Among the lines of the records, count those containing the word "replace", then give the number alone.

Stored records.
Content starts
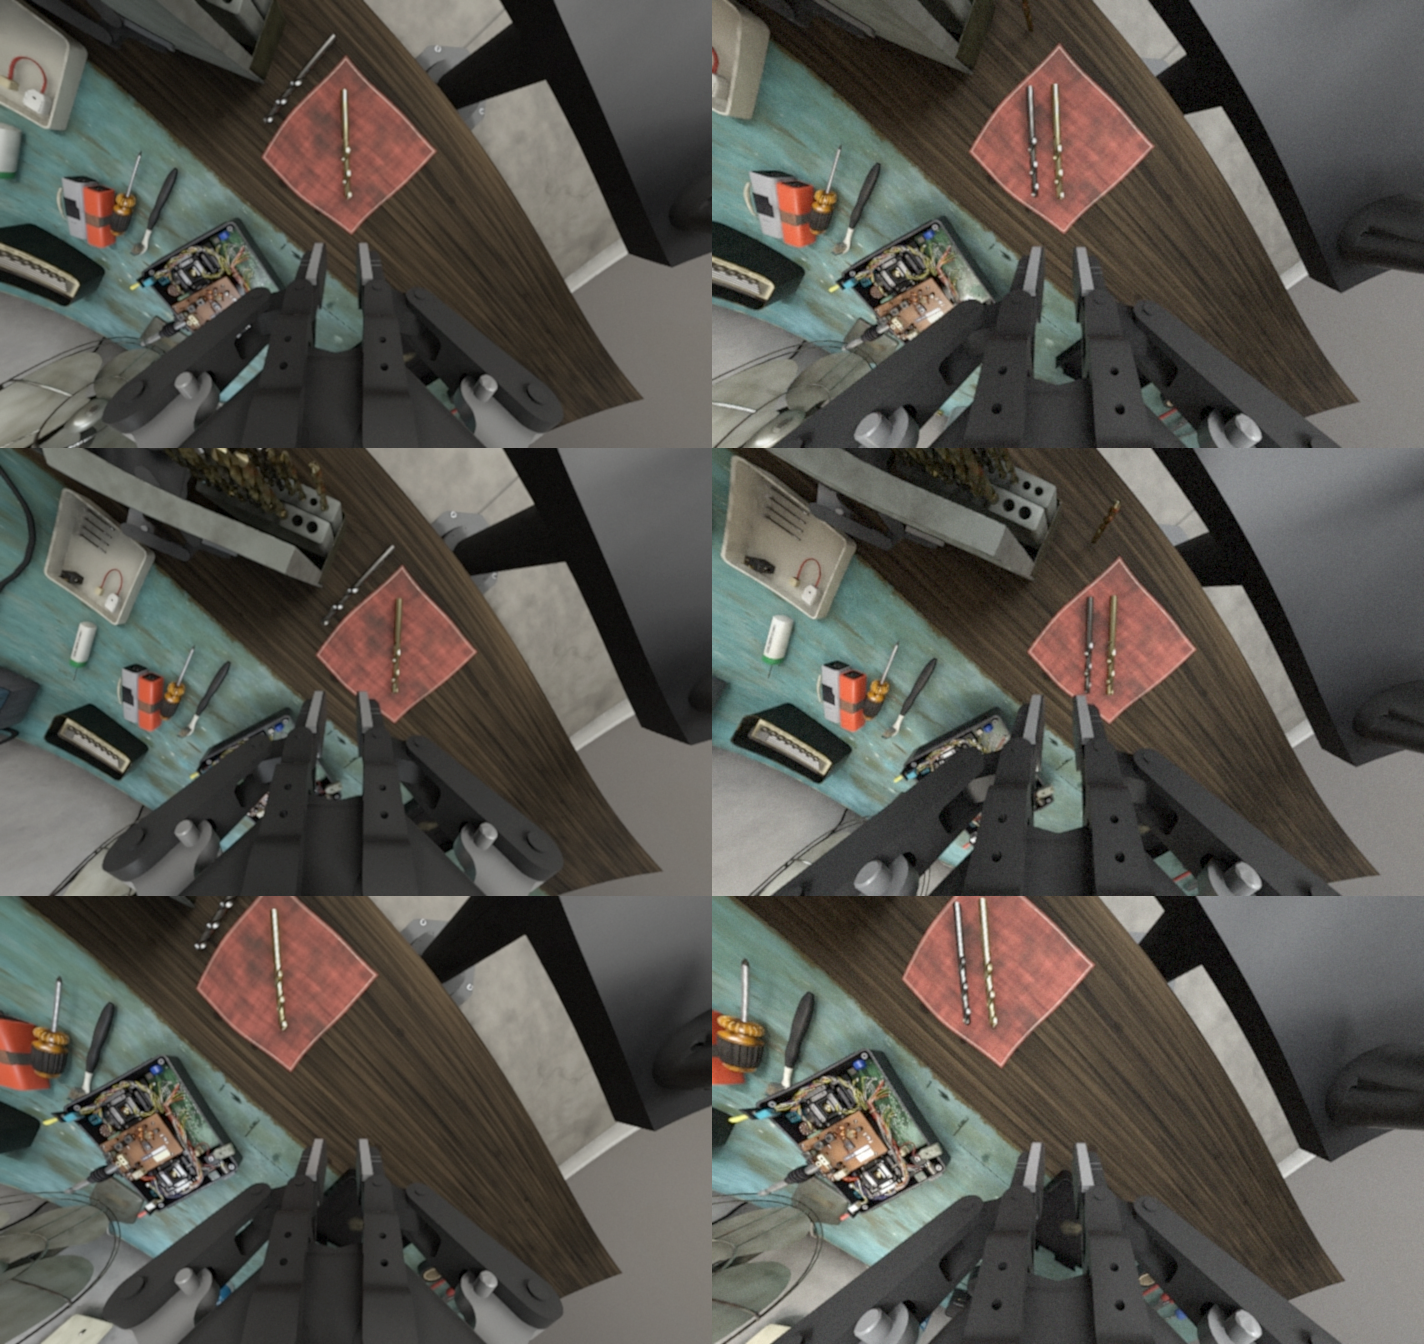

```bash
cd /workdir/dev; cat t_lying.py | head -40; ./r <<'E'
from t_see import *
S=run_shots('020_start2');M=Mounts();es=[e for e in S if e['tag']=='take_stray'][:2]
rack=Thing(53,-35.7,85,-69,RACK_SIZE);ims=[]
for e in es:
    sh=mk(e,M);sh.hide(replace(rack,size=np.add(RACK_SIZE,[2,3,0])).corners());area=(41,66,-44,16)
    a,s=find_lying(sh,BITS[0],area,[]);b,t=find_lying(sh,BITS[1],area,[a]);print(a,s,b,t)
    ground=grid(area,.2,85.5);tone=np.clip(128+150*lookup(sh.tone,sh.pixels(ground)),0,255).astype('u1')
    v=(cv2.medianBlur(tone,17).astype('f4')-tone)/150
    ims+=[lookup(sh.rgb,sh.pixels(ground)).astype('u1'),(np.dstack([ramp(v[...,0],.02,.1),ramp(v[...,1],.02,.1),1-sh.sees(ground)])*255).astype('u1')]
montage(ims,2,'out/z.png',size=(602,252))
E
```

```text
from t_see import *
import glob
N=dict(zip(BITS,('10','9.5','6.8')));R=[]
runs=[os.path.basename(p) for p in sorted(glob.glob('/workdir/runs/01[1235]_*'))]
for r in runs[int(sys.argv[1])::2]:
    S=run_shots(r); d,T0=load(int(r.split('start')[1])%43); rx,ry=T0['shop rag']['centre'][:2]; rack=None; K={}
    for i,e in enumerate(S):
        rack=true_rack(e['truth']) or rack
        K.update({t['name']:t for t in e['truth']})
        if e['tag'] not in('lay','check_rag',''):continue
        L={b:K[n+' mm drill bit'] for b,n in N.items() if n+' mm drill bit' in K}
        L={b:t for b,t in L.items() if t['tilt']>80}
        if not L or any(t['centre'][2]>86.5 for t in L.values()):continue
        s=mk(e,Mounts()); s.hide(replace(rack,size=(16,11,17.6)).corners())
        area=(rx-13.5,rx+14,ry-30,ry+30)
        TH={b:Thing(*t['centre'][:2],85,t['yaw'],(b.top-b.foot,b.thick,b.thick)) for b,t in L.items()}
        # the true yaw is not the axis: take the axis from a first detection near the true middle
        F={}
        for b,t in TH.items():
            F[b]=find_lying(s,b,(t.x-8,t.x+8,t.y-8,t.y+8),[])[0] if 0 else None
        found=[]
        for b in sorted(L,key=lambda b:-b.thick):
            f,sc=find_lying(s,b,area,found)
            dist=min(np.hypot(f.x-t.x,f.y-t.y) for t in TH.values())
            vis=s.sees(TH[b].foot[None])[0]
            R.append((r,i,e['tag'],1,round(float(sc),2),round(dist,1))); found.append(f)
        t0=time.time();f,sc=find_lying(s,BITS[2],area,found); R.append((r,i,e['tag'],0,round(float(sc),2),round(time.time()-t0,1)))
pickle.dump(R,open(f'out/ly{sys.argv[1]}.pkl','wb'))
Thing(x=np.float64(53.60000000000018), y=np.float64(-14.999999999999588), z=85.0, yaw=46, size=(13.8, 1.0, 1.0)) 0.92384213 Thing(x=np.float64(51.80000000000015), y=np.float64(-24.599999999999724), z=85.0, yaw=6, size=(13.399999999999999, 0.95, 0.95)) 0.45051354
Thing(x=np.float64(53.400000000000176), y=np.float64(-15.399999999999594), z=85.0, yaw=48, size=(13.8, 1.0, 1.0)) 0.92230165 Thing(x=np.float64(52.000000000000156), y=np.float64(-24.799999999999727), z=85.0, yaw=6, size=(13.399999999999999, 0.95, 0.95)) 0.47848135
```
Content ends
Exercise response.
2